Share

BAB 2

Saat itu, ia hanya ingat keributan yang terjadi di istana. Banyak hal yang tidak masuk akal—bisikan-bisikan rahasia yang menyebar di balik pintu tertutup, tatapan-tatapan curiga yang dilemparkan kepadanya, dan rasa dingin yang tiba-tiba menyelimuti ruangan tempat ia berdiri. Lalu, semuanya menjadi gelap. Lehernya dijerat, suaranya hilang, dan napasnya terputus. Sebelum ia sadar sepenuhnya, hidupnya telah diambil dari tangannya.

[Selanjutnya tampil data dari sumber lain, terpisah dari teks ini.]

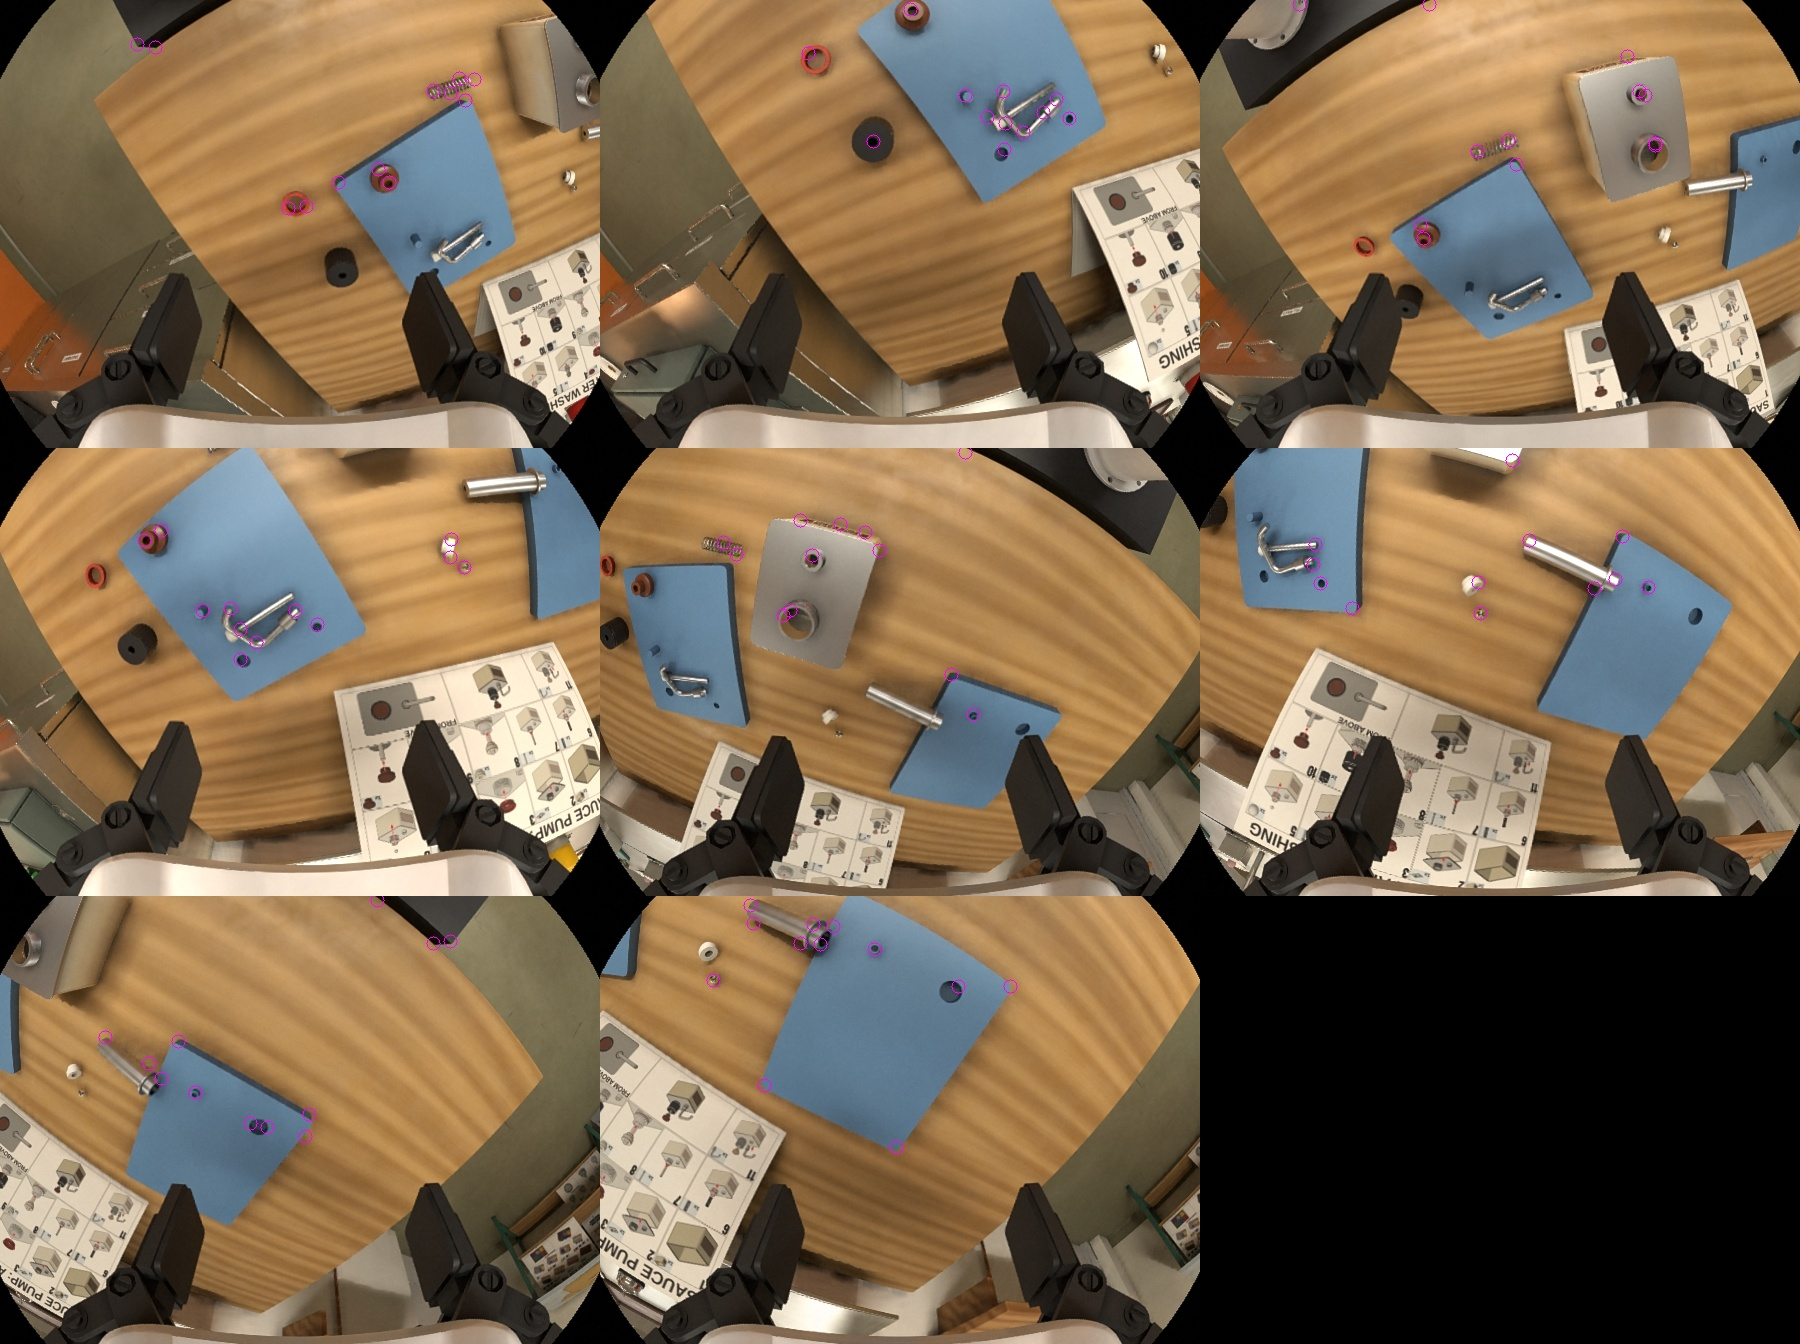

Namun, di sinilah ia sekarang, di dalam tubuh yang sama, tetapi di waktu yang berbeda. Tidak ada yang tahu bahwa ia telah kembali, dan mungkin itulah keuntungan yang bisa ia manfaatkan. Mei Yan menyadari bahwa jika ia ingin mengungkap kebenaran dan mencari dalang di balik penderitaannya, ia harus memulai dari lingkaran terdekatnya sendiri. Ia harus berhati-hati, karena musuhnya bisa jadi adalah orang-orang yang dulu pernah dekat dengannya.

Saat ia masih larut dalam pemikirannya, suara langkah kaki lembut terdengar mendekat. Pelayan yang tadi ia suruh pergi kini telah kembali, dengan perban putih yang melingkar di dahinya. Ia berdiri di depan pintu, menunggu izin untuk masuk.

“Masuklah,” kata Mei Yan, suaranya lebih tenang sekarang. “Dan tutuplah pintunya. Ada sesuatu yang ingin aku tanyakan padamu.”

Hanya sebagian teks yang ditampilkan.